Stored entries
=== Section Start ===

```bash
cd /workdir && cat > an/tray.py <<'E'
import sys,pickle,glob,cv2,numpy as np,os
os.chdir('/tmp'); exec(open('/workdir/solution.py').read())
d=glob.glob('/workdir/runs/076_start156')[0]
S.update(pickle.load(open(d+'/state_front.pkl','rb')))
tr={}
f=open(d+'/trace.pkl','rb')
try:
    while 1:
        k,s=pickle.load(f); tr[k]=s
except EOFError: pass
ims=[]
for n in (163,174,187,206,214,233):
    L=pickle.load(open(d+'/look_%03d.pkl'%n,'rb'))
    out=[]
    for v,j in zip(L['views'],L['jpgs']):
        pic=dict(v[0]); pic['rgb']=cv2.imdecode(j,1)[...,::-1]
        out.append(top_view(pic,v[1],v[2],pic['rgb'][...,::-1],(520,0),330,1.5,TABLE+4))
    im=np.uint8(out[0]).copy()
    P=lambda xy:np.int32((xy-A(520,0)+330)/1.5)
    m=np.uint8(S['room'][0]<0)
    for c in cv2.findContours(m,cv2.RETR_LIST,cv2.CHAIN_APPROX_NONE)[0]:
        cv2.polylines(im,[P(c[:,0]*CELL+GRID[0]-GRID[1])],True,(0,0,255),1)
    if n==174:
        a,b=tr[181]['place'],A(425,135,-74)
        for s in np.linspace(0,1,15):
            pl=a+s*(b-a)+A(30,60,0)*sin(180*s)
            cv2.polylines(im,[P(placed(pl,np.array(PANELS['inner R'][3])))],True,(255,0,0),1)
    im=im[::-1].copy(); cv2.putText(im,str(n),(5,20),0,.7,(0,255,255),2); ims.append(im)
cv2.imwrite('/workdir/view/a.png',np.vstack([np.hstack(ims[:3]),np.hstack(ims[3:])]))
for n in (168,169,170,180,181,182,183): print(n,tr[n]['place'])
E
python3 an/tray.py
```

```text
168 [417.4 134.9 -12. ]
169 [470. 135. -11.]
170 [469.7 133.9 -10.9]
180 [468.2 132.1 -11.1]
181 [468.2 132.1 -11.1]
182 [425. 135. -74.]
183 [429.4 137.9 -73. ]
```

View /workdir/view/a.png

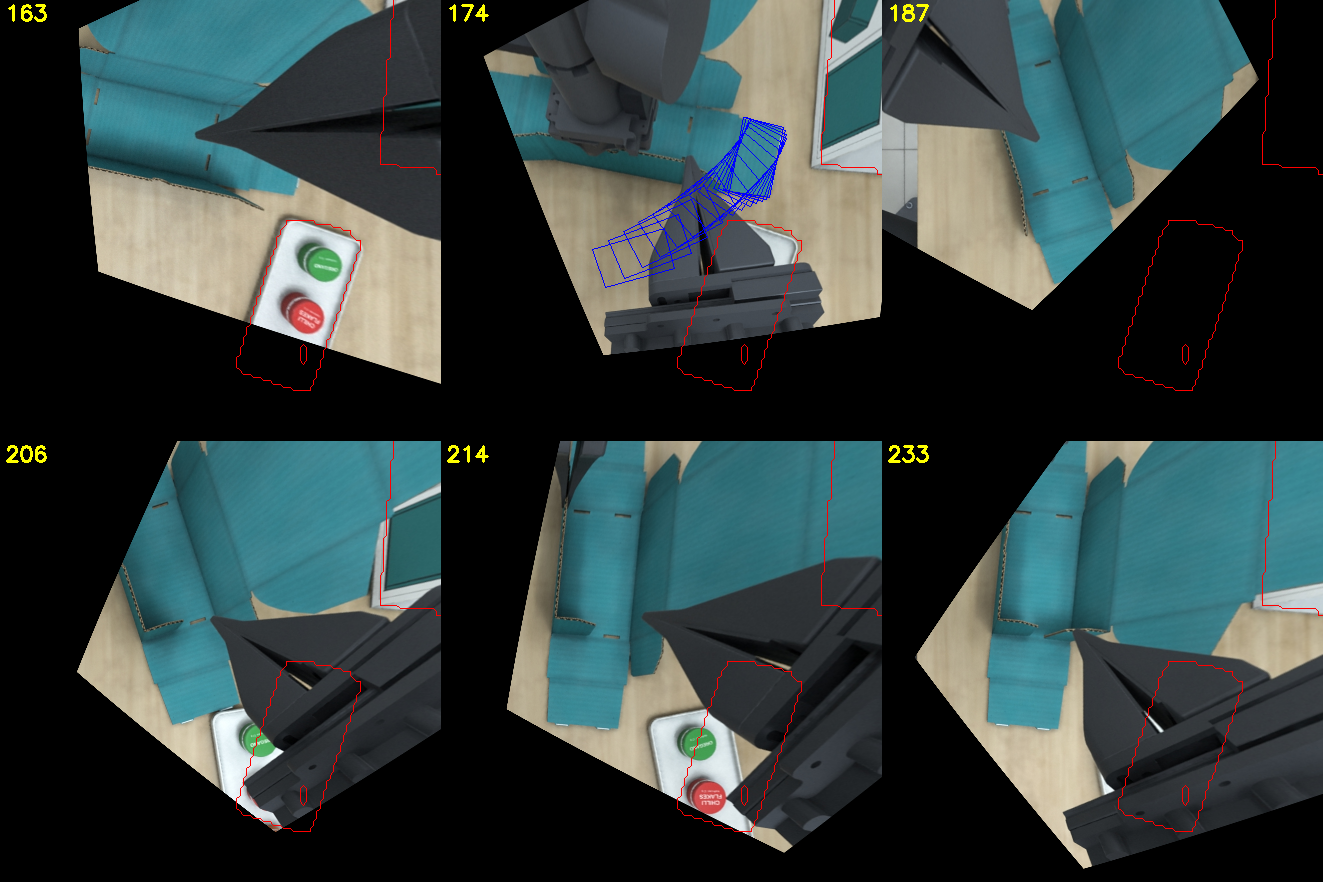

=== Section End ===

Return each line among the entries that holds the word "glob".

import sys,pickle,glob,cv2,numpy as np,os
d=glob.glob('/workdir/runs/076_start156')[0]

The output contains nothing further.